Bei der Örtlichkeit handelt es sich um ein landwirtschaftliches Anwesen, in dem Pferde gehalten werden. Über einen Brunnen mit Pumpe und Zeitschaltuhr wurde die regelmäßige Versorgung der Tiere mit Wasser gewährleistet. Offenbar war die in ca. 8 Meter Tiefe installierte Pumpe defekt und der 47-jährige Mann stieg zur Reparatur in den Schacht.




Vermutlich erlitt er dort wegen Sauerstoffmangels einen Schwächeanfall bzw. verlor das Bewusstsein. Seine zu Hilfe eilende 34-jährige Frau stieg ihm nach und dürfte nach kurzer Zeit ebenfalls ohnmächtig geworden sein.

Ein Anwohner, der das Ehepaar zuletzt am Nachmittag gesehen hatte, fand die beiden kurz nach 20.00 Uhr leblos im Brunnen liegend auf. Die beiden konnten von der alarmierten Feuerwehr nur noch tot geborgen werden.
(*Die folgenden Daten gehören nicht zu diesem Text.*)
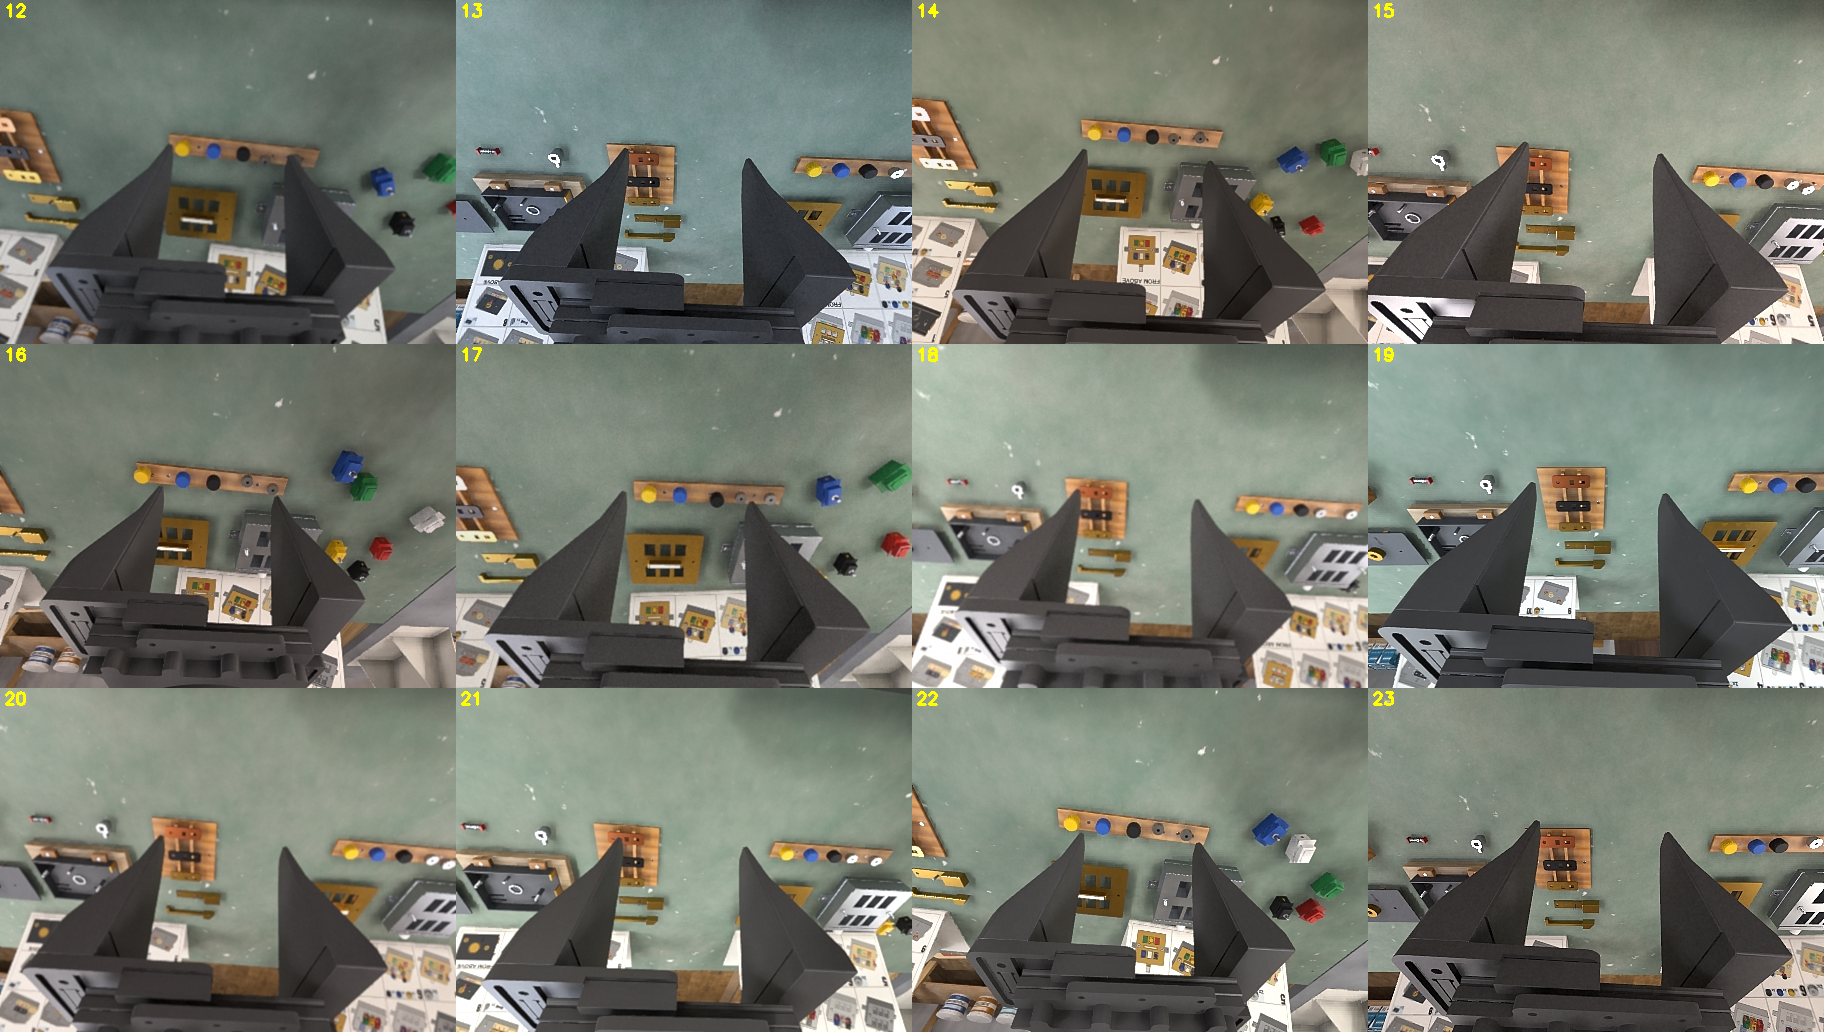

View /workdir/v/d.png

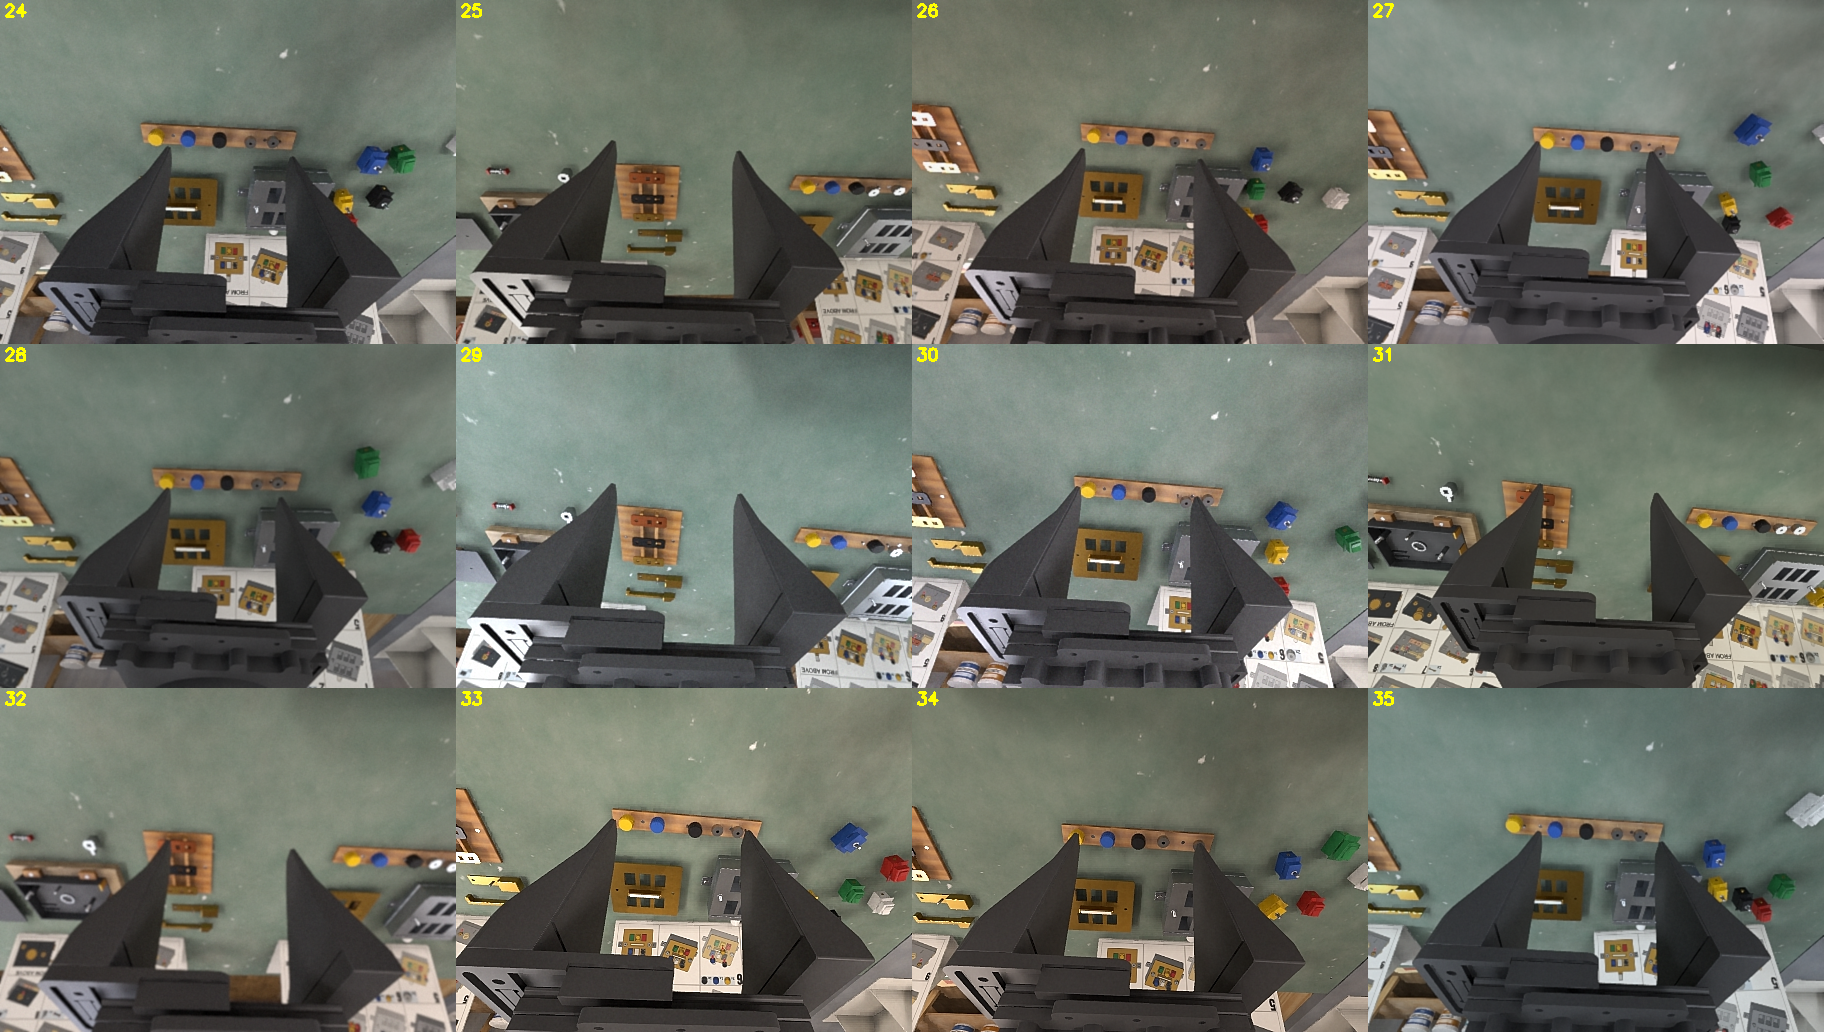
Beamte des Kriminaldauerdienstes der Kripo Passau nahmen unverzüglich die Ermittlungen am Ort des Geschehens auf. Bisher haben sich keine Hinweise auf Fremd- oder Gewalteinwirkung ergeben. Vielmehr ist von einem tragischen Unglück auszugehen. Ein Fachmann der landwirtschaftlichen Berufsgenossenschaft Landshut wurde zur genauen Klärung der Unfallursache in die Ermittlungen einbezogen.




Die Polizei warnt aus diesem Anlass eindringlich vor den Gefahren beim Betreten von Brunnen, Silos und sonstigen Schächten oder Gruben. Diese sollten unter keinen Umständen ohne vorherige Messungen bzw. gründlicher Inspektion bestiegen werden. In der Tiefe bzw. am Grund kann es aus verschiedenen Gründen zu einer gefährlichen Bildung toxischer Gase kommen. Diese sind schwerer als Luft, weshalb die Sauerstoffkonzentration in diesem Bereich erheblich abnimmt bzw. dessen Aufnahme im Körper blockiert wird.